When President David Granger visited the Ruimveldt operations of the Brass Aluminium and Cast Iron Foundry more than a year ago he made a point of underscoring the importance of innovation in industry in pursuit of adapting to the needs of the Guyanese economy. He could hardly have been in a more appropriate place to do so. He pointed out at the time that BACIF had had to function in an environment that not only placed it in competition with rich industrialized countries but had also been required to function in a domestic environment where the continually changing landscape – like the ‘rise and fall’ of the bauxite industry – compelled the company to shift gears, to find innovative ways of creating new demand for the products in which it specializes.
It would hardly be surprising if BACIF makes a claim for being amongst the most innovative of companies ever to ‘set up shop’ in Guyana. Set to become sixty next year, BACIF have become past masters of responding to the critical needs of some of Guyana’s most important industries and two weeks ago we found the company’s representatives still seeking to market what it has to offer in the company of a number of other local manufacturers of a decidedly more recent vintage at the Guyana Trade and Investment Exhibition (GUYTIE) at the Marriott Hotel.
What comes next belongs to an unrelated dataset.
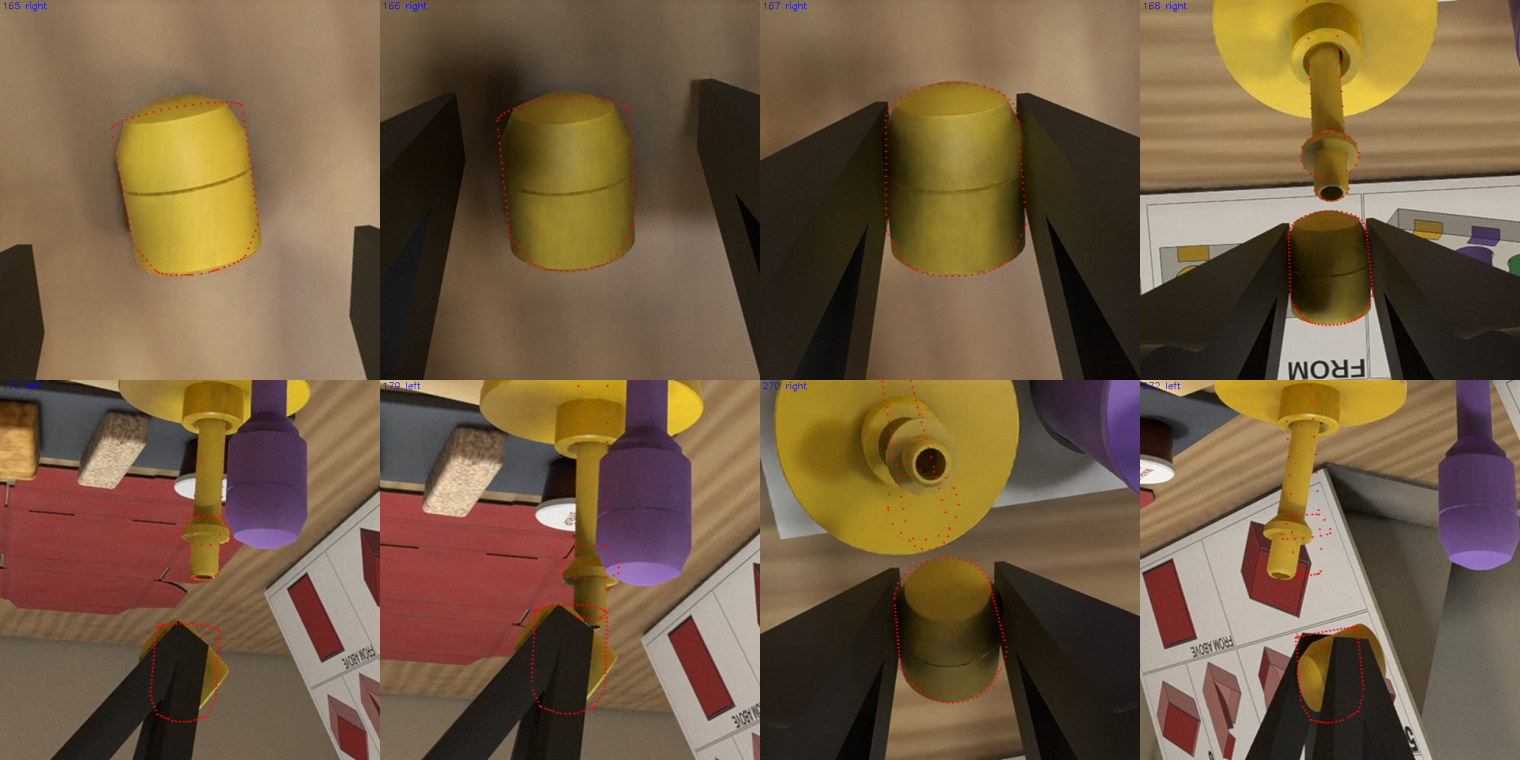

It is not difficult to tell that BACIF’s primary ‘selling point’ is its demonstrable endurance in the face of continually changing fortunes and its remarkable ability to adapt its production proficiency to suit the changes. When Stabroek Business stopped by the BACIF display on the penultimate day of the GUYTIE event, Yolanda Geddes-Kendall, a Director of the Company who ‘doubles’ in the position of Acting Commercial and Design Superintendent assured us that the company was ‘holding steady’ despite the small matter of having had to endure the damage done to its mainstream market by the travails of the Guyana Sugar Corporation. GUYSUCO, Geddes-Kendall told us used to account for around 75% of BACIF’s market.